Hermanos en Jesucristo:
Miremos al Corazón de Jesús que nos recuerda que “está siempre vivo, nos ama, se ofrece a nosotros como fuente de misericordia, de perdón, de redención” (Papa Francisco). Mirémoslo después de haber contemplado su misterio en la Pasión, Muerte, Resurrección y Ascensión y de haber celebrado la Santa Trinidad, una de cuyas divinas Personas -el Hijo- se hizo hombre por nuestra salvación y que se ha quedado en su Iglesia en el Sacramento de la Eucaristía,
El corazón es el símbolo del amor. Es propio de los enamorados amarse con todo el corazón. Por eso, el Padre, para mostrarnos cuánto nos ama, nos envió a su Hijo y así, haciéndose hombre, nos pudiese amar con un corazón humano. Por eso se dice de Cristo: “Habiendo amado a los suyos que estaban en el mundo, los amó hasta el extremo” (Jn. 13,1). “Jesús, durante su vida, su agonía y su pasión nos ha conocido y amado a todos y a cada uno de nosotros y se ha entregado por cada uno de nosotros”.

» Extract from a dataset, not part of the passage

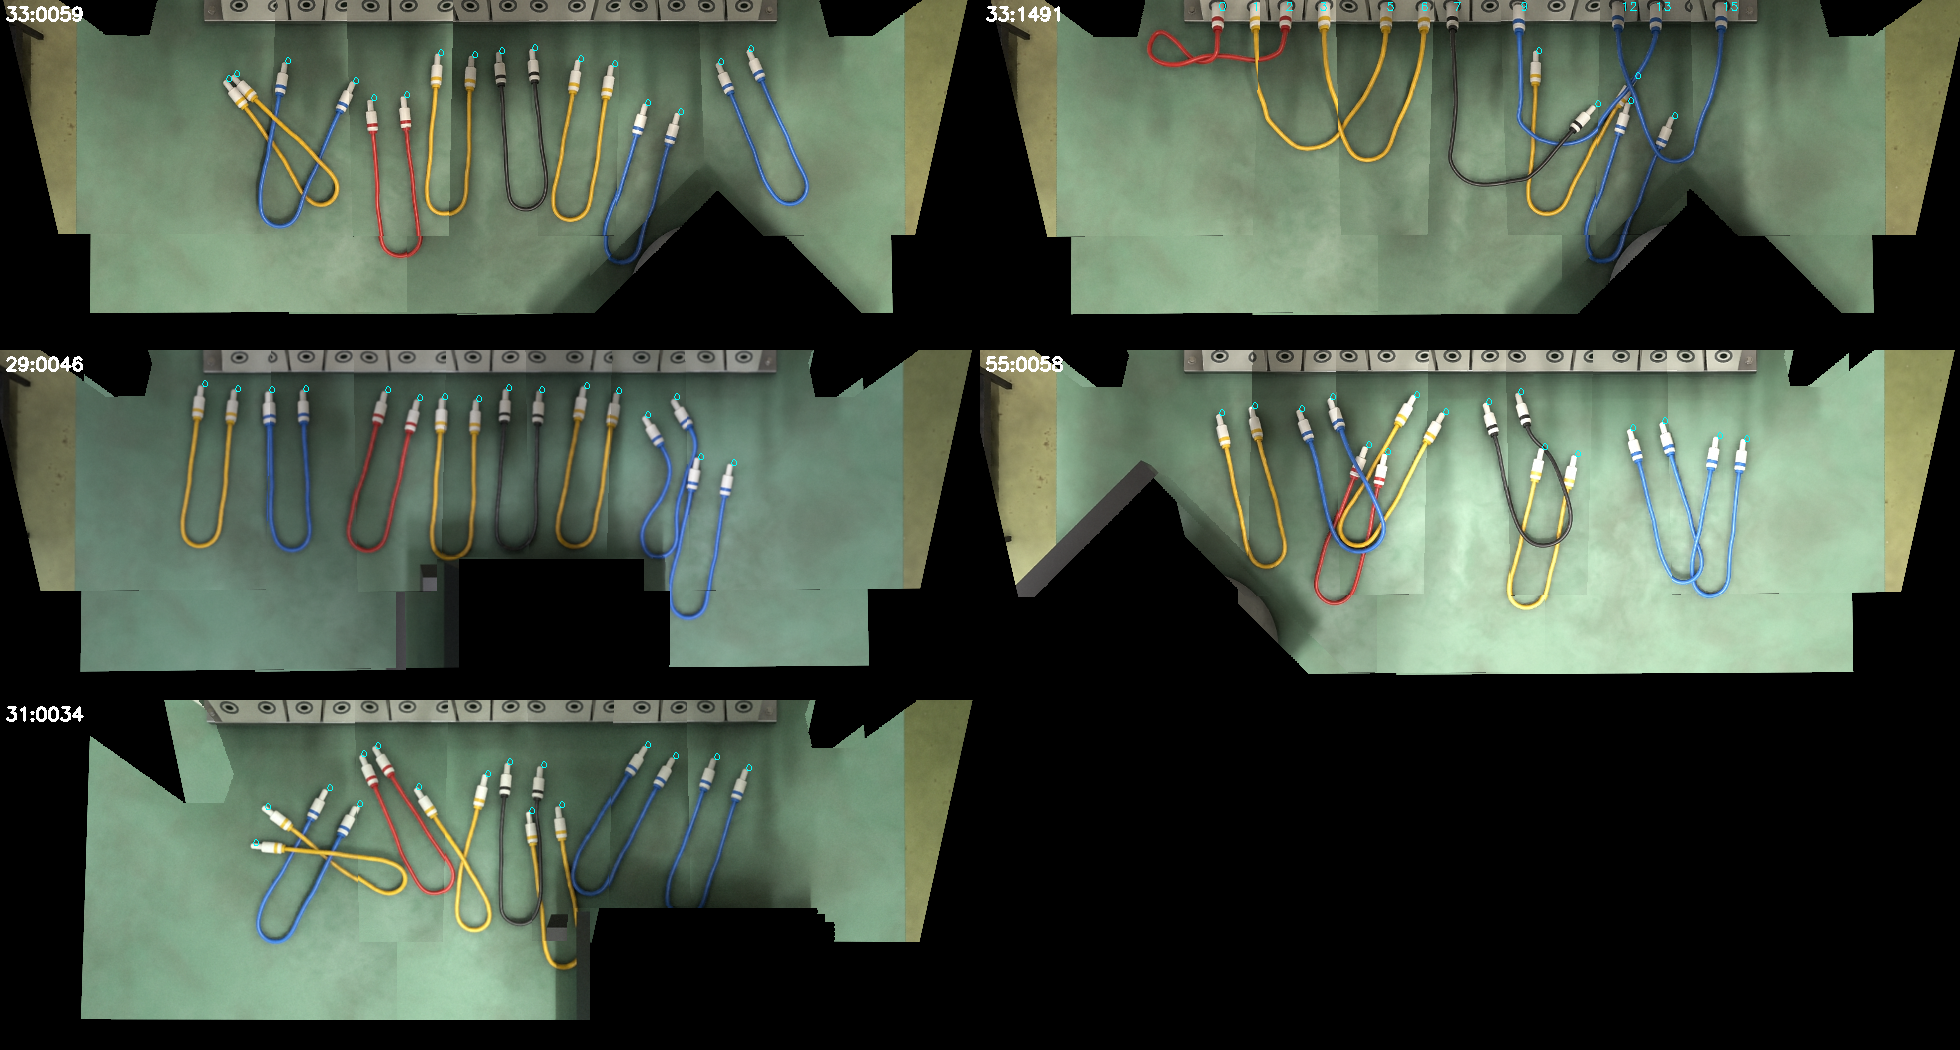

El Corazón físico de Cristo late vivo en el Cielo y derrama su amor sobre nosotros desde el Sacramento de la Eucaristía. El Señor quiso que su presencia eucarística en la Iglesia que peregrina por este mundo sea la expresión y la fuente de amor que mana de su Corazón. Lo que nos mereció Cristo con su muerte y resurrección, nos llega por la comunión de su misma carne y sangre, no simbólicas, sino reales: “El que come mi Carne y bebe mi Sangre, tiene vida eterna, y Yo le resucitaré el último día” (Jn. 6,54).
El Corazón de Cristo siempre vivo en la Eucaristía no dejará nunca de amarnos y de interceder en nuestro favor. “De ahí que pueda también salvar perfectamente a los que por Él se llegan a Dios” (Hb. 7,25). Precisamente porque en la cruz “Cristo amó a la Iglesia y se entregó a sí mismo por ella” (Ef. 5,2) como el Esposo a la Esposa, la fecundidad redentora y santificadora de Cristo es siempre en comunión con la Iglesia, que por ser Esposa es Madre de los redimidos. Así toda comunicación de vida divina, de salvación y de gracia es por Cristo y la Iglesia, como bien lo entendió San Pablo: El Padre “sometió bajo sus pies todas las cosas y le constituyó Cabeza suprema de la Iglesia, que es su Cuerpo, la Plenitud del que lo llena todo en todo” (Ef. 1,22-23).
Hoy, aunque las apariencias digan lo contrario, la Iglesia está tan viva como en Pentecostés, porque su vida es Cristo. Por eso podemos hoy alegrarnos en Villarrica con la pronta ordenación de tres jóvenes llamados por el Señor a ser sacerdotes. Estas vocaciones son testimonio de que el amor de Cristo por su Iglesia no falla y que Ella seguirá siendo la Madre que, fecundada por su Esposo, comunique la vida divina a toda la humanidad.